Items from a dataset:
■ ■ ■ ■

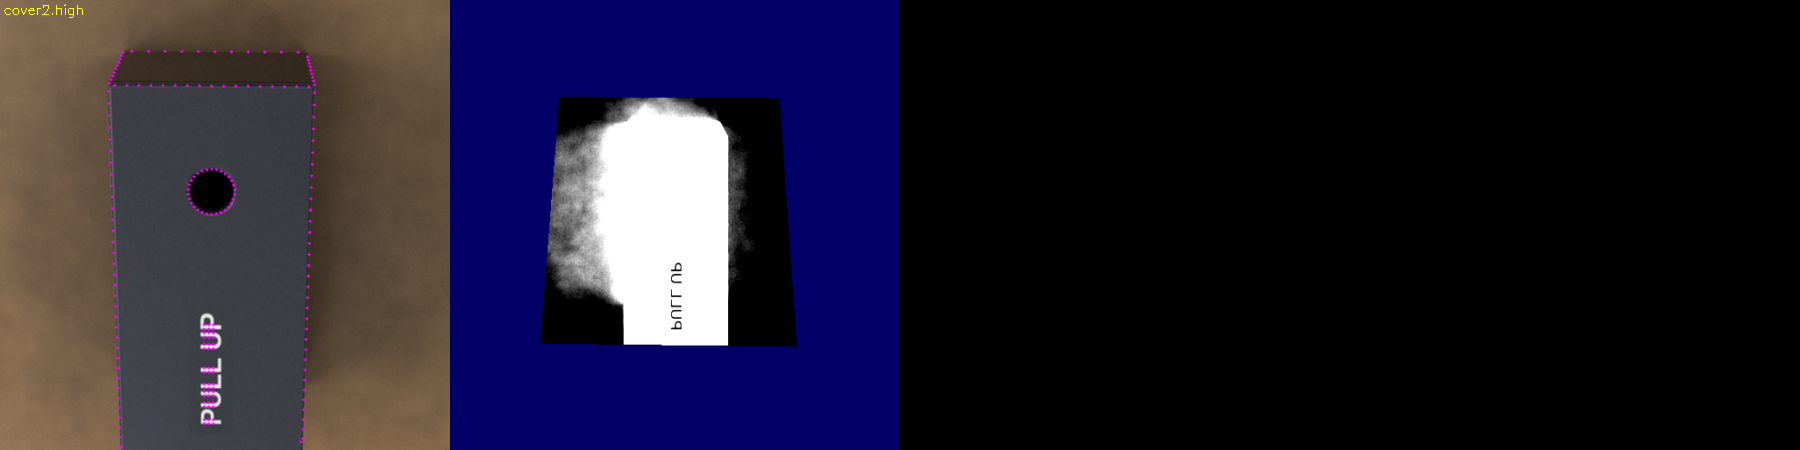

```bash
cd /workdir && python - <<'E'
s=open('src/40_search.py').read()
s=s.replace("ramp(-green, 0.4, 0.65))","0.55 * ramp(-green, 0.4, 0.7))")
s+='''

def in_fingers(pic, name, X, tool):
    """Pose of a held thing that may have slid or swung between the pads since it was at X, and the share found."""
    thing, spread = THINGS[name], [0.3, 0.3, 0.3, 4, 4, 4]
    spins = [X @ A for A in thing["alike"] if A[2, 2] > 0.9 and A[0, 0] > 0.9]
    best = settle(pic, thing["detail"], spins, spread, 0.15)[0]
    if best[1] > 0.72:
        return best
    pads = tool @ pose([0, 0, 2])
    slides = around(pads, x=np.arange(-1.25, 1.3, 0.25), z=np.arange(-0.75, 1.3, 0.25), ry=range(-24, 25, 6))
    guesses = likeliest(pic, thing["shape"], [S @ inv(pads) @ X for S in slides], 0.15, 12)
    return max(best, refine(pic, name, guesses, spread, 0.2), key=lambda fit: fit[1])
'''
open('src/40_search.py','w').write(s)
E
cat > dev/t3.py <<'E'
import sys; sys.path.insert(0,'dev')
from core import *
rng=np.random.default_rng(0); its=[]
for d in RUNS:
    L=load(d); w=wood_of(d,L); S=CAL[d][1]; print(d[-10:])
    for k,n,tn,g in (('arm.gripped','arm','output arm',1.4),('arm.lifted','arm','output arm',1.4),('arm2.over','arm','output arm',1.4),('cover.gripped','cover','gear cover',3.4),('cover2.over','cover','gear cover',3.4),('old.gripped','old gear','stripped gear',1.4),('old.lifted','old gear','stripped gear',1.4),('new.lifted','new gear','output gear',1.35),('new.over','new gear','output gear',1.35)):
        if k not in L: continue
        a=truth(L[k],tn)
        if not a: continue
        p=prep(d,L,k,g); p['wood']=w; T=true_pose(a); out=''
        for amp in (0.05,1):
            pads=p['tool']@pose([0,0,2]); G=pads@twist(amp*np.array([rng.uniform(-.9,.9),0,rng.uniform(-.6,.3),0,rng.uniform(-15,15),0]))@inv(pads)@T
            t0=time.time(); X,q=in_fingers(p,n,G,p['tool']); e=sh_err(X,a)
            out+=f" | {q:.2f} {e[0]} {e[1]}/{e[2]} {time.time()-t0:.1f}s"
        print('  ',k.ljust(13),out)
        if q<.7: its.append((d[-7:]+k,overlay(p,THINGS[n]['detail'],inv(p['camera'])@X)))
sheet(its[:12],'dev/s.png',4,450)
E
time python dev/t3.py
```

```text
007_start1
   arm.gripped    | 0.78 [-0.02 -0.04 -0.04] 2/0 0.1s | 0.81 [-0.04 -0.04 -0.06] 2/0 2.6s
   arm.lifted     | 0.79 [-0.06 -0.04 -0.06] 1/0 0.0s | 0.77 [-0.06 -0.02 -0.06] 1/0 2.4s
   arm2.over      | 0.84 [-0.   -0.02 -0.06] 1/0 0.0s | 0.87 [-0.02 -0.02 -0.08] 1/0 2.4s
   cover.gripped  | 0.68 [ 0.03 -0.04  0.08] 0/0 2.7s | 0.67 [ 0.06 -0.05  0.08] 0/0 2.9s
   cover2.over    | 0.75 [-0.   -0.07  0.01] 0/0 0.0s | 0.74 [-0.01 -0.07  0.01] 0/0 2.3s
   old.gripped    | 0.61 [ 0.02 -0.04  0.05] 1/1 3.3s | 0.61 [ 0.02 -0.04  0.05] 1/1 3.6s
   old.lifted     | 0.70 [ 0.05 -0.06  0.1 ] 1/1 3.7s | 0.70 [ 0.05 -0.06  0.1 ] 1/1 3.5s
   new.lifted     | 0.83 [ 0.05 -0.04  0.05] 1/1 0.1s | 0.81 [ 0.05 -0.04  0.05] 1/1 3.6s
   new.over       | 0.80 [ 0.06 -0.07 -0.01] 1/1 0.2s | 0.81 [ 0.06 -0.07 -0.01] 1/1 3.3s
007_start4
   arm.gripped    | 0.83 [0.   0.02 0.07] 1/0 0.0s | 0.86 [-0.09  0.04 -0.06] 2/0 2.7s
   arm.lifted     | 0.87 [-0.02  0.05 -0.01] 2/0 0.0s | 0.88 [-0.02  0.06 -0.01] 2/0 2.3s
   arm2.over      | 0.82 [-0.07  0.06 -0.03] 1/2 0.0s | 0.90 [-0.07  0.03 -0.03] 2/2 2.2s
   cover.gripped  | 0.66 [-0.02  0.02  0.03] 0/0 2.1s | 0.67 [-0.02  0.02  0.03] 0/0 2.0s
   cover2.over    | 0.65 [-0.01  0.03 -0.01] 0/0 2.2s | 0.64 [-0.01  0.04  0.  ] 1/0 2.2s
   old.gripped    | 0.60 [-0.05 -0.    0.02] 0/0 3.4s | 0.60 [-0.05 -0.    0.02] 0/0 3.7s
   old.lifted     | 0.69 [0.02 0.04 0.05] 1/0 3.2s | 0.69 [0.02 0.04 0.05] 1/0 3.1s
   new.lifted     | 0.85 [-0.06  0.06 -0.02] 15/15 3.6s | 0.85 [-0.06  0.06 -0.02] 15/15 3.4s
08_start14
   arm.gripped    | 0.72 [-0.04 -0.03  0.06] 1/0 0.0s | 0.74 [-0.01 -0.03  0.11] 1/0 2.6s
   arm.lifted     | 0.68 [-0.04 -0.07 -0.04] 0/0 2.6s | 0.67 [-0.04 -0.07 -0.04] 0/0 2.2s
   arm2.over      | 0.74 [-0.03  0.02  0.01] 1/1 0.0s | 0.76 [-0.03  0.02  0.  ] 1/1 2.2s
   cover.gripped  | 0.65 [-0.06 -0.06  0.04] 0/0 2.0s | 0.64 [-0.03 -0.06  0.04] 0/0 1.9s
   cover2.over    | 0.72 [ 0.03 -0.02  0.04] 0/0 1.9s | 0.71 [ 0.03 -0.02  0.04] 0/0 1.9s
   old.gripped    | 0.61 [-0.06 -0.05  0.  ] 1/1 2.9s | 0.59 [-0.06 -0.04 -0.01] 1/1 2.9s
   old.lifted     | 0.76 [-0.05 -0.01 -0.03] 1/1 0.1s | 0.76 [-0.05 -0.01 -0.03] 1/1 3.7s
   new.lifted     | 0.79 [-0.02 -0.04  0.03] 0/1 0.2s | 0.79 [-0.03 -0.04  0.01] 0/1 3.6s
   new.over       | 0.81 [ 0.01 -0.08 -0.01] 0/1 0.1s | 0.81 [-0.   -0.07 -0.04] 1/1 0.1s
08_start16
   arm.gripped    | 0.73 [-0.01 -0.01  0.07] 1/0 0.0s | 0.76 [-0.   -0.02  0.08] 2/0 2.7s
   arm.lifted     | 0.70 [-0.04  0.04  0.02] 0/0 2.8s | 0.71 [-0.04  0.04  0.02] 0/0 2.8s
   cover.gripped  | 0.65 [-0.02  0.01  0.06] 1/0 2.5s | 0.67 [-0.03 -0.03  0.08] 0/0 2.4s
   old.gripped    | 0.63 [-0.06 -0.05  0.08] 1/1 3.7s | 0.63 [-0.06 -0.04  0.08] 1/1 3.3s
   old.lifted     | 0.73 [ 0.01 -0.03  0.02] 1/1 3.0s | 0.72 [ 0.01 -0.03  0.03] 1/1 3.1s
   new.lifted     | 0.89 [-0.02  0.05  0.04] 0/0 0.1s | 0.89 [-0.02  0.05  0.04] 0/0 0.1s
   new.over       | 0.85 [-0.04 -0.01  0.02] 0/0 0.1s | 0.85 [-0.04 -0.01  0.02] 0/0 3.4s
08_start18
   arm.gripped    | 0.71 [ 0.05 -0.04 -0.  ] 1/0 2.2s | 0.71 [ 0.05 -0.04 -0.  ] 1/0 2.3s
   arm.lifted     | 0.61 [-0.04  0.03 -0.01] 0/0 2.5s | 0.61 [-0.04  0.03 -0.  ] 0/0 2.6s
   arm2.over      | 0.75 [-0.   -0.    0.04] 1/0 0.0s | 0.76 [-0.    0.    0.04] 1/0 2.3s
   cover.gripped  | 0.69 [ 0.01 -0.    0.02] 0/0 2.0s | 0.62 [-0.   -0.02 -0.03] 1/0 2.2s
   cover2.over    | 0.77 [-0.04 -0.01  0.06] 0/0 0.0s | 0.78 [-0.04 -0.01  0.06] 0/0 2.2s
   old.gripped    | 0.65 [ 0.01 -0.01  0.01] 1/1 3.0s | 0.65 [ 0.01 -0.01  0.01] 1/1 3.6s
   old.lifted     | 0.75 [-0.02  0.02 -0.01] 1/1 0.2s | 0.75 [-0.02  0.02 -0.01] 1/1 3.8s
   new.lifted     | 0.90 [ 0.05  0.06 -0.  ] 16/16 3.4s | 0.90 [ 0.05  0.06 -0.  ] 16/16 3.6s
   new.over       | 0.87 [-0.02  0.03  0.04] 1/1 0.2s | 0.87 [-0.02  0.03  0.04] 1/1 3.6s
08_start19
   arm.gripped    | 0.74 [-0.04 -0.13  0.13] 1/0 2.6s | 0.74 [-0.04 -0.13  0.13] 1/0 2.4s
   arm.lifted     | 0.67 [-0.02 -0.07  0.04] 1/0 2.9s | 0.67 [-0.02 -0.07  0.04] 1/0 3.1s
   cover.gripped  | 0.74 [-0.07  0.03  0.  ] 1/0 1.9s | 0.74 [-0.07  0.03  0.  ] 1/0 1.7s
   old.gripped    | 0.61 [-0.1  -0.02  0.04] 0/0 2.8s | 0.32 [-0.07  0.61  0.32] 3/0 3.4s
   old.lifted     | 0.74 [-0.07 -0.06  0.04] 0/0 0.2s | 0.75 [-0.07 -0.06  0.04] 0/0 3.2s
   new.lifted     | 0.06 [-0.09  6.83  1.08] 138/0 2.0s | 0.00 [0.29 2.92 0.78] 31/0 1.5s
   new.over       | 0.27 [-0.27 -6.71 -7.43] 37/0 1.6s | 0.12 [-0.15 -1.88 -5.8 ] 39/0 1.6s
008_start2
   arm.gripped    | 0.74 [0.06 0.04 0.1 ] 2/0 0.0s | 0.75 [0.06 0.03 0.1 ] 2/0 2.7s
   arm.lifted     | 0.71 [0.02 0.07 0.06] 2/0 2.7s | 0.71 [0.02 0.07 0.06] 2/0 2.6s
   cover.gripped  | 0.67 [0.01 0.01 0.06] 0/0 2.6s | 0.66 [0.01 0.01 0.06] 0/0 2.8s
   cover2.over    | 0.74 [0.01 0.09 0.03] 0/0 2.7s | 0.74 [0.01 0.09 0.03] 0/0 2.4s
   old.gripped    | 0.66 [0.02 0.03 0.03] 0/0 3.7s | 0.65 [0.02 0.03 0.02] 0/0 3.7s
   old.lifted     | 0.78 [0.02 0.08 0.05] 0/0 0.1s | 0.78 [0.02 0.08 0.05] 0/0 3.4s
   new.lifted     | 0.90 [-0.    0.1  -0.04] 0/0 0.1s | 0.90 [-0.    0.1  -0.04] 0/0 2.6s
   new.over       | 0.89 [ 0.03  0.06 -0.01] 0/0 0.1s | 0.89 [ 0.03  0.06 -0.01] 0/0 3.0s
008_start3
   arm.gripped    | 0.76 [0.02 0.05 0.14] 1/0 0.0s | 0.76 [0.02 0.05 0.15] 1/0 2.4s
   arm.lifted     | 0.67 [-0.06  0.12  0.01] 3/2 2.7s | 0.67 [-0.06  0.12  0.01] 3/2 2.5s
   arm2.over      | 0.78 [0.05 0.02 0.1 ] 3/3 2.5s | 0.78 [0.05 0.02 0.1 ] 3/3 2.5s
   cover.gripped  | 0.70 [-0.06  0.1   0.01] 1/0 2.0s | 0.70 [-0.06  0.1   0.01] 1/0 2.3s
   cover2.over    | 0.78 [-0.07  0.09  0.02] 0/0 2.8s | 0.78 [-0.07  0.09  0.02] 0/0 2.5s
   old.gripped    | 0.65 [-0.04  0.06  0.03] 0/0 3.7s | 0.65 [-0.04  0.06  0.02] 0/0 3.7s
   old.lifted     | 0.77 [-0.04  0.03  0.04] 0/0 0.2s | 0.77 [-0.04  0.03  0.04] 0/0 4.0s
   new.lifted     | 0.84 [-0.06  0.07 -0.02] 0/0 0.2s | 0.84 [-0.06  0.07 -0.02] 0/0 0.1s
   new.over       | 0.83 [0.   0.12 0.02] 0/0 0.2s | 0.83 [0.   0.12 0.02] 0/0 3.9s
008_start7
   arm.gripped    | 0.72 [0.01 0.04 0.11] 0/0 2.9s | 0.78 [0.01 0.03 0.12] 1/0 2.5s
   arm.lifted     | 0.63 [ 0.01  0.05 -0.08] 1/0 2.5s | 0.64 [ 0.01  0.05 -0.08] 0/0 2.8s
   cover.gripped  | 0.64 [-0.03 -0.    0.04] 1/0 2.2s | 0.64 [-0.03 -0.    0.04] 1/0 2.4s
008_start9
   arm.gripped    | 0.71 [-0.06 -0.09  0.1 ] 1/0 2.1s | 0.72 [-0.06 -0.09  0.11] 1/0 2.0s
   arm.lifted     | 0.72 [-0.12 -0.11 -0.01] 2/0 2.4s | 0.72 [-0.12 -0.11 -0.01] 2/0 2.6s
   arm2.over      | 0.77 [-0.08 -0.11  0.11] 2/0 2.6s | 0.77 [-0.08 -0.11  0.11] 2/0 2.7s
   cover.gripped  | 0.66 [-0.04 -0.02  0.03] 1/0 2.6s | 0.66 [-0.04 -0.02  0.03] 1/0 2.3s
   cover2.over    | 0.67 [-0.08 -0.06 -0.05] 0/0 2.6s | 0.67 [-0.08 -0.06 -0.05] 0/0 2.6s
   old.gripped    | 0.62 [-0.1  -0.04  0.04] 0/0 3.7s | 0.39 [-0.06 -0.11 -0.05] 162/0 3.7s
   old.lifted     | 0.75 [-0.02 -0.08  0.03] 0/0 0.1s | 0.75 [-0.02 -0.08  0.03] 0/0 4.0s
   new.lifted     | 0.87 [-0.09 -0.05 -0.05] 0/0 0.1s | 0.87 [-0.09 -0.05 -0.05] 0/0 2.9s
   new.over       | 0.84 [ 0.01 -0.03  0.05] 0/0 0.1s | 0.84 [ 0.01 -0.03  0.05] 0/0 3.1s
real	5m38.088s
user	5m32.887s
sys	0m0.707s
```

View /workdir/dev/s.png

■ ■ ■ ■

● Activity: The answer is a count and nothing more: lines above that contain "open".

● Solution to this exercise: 2